Оксана покачала головой.
– Не понимаю. Ничего не понимаю. Словно во сне - все реально и, следовательно, логично, но стоит проснуться и начинаешь сходить с ума.
Слава принялся расталкивать толпу. Ребята нехотя расходились. Девчонки хлопали его по рукам и взвизгивали. Хотя было прохладно, а, судя по сквозившему через замочную скважину ветерку из проветриваемого класса, на улице даже и морозно, он здорово вспотел и вообще ощущал себя каким-то нечистым, вываленным (что, строго говоря, так и было) в пыли. И теперь смесь грязи и пота подсыхала, покрывая кожу ломкой и тесной соленой корочкой. От пиджака и рубашки пахло немытым полом, брюки болезненно вздулись на коленях, наведенные стрелки затупились, покоробились, ботинки тускло отсвечивали голой белесой кожей.
Он попытался на манер ослика Иа-Иа заглянуть назад, но заметил только обвисший зад брюк, который не скрывали шлицы пиджака.
– Ужасно, - пожаловался он Оксане. Она тактично промолчала, но ее левая бровь предательски дернулась, подтверждая - ужасно.
– Мне надо переодеться. Только вот во что?
– В спортивную форму, - предложила Оксана.
– Тебя не слишком затруднит принести мне ее в изолятор? Заодно и Бубнова навестим?
– Да не слишком, - пожала она плечами.
– А ты это серьезно?
– Нет, - честно признался Слава, - серьезным я быть уже не умею, а то ходил бы в трусах. Короче говоря, что-то наподобие волейбола с костями. Ты не перепутаешь. И "Мальборо" с завязками.
– На гульфике?
– На пупике. Не спутай, милая.
Из туалета не стоило возвращаться.
В изолятор можно было попасть только из врачебного кабинета - дверь в него скрывалась между зашторенным шкафчиком и большим столом, заваленным картами учащихся, покоробившихся от частого перелистывания и поэтому прижатых пресс-папье в виде отлитого из свинца черепа. Были здесь незаменимые весы и штафирка, несколько раз чиненная, пару раз укороченная, пару раз удлиненная, с приколотым листком, на котором написан последний по времени поправочный коэффициент. Насчет точности весов ничего известно не было.
Вместо обычной осмотровой жесткой койки, обтянутой ледяным дерматином и утепленной коротенькой пеленкой, около окна стояла мягкая кушетка, почему-то называемая "зигмунтовкой". Кроме медсестры - Калерии Борисовны (в просторечье - Холеры), здесь проживал скелет, но в настоящее время он отсутствовал, видимо готовился к занятиям.

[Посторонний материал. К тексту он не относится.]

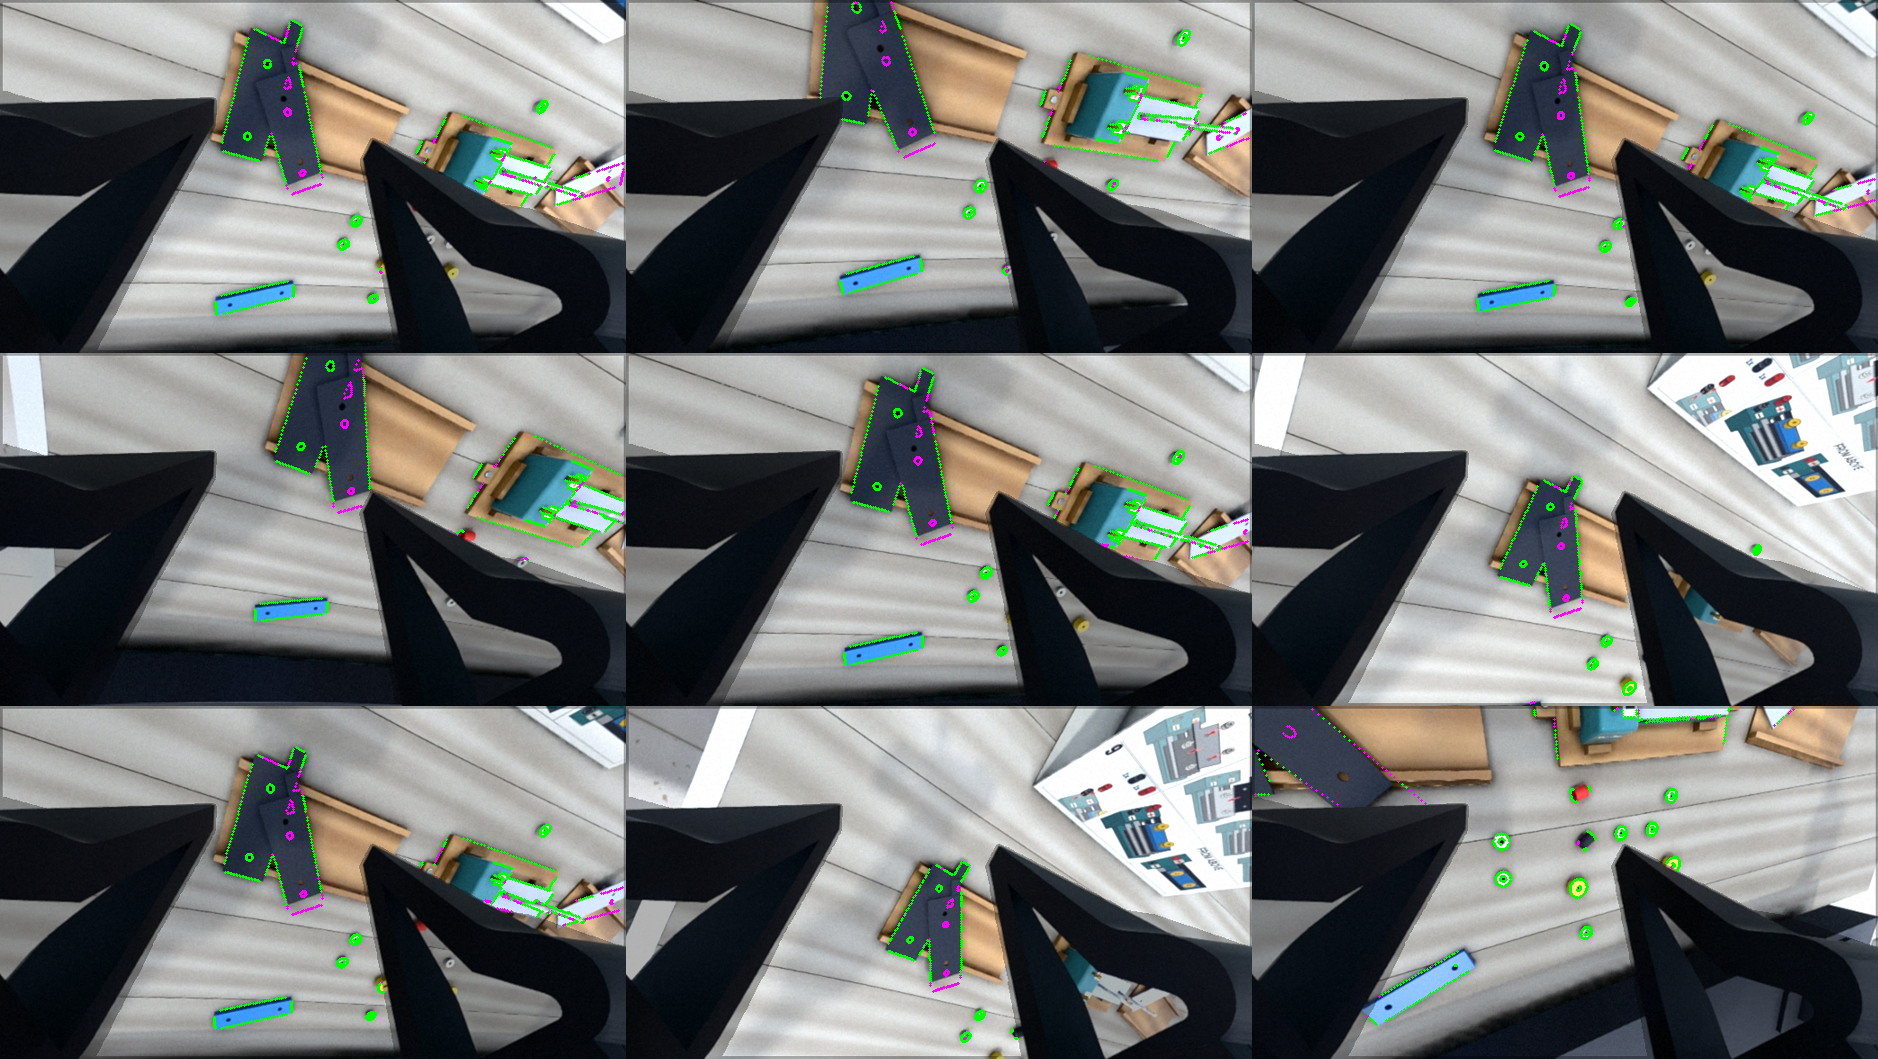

Слава угодил аккурат к чаепитию. Плевался кипятком электрический чайник в предусмотрительно подставленную под носик шприцеварку, в большой мензурке настаивалась заварка, из-за черепа выглядывали пузатые чашки с почти вангоговскими подсолнухами и банка варенья. Калерия раскладывала смородину в чашечки Петри, немилосердно капая на стол, а директор, развалившийся на "зигмундовки", недовольно морщился. Чистоплюй еще тот. Красные шаровары и вышитые кожаные сапоги его эффектно оттенялись зеленым велюром кушетки. Не хватало только кальяна и одалисок. Бритая наголо Калерия на эту роль не годилась - слишком уж была худой и высокой. Там, где следовало бы, ее белый халат и не топорщился.